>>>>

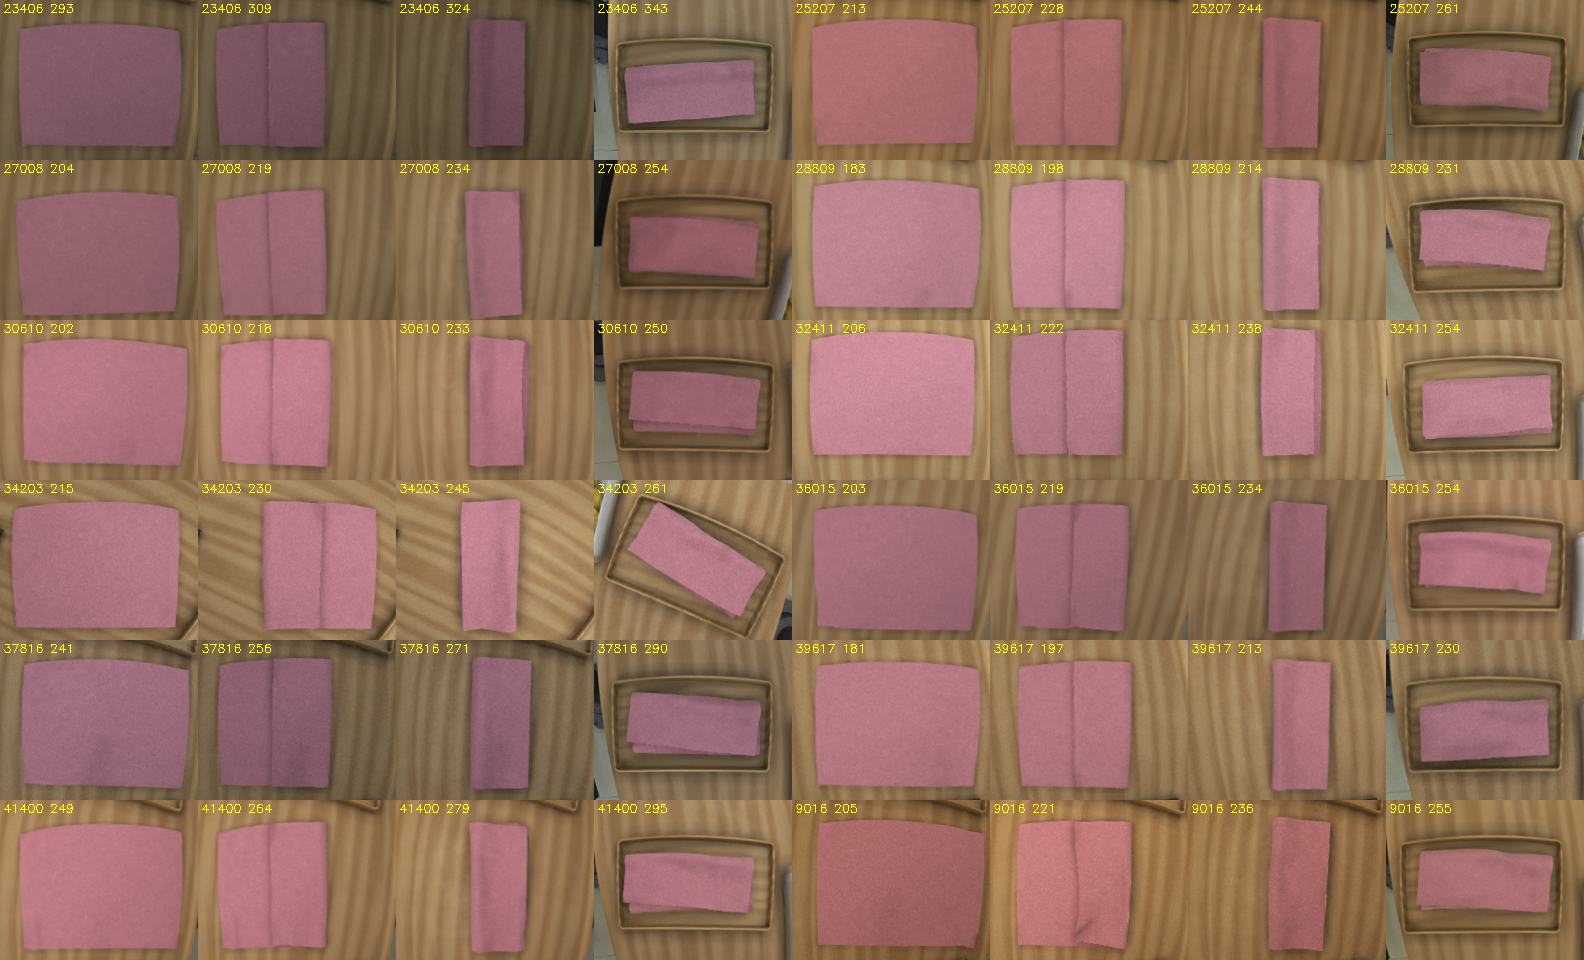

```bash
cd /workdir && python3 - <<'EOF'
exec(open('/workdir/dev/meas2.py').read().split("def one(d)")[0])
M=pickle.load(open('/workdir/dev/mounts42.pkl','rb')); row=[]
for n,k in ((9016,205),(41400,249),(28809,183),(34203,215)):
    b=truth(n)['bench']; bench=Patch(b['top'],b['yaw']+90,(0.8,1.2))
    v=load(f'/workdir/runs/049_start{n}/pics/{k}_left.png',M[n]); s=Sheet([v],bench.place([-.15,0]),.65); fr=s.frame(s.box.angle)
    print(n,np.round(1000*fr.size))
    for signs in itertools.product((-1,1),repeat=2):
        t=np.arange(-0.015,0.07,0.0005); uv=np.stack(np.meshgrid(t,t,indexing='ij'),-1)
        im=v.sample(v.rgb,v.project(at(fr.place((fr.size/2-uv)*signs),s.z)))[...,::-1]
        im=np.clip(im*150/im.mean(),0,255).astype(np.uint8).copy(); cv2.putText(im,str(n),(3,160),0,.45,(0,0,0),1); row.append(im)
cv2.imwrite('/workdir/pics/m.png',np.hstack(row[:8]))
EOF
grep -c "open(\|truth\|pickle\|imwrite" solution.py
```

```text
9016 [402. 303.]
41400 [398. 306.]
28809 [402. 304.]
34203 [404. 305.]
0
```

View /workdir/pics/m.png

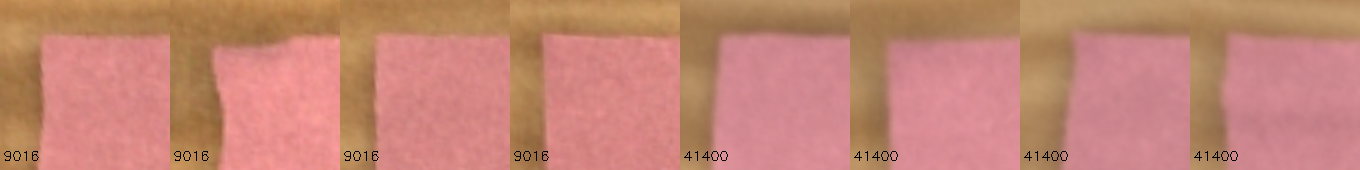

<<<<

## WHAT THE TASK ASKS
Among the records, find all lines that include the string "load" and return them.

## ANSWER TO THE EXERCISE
M=pickle.load(open('/workdir/dev/mounts42.pkl','rb')); row=[]
    v=load(f'/workdir/runs/049_start{n}/pics/{k}_left.png',M[n]); s=Sheet([v],bench.place([-.15,0]),.65); fr=s.frame(s.box.angle)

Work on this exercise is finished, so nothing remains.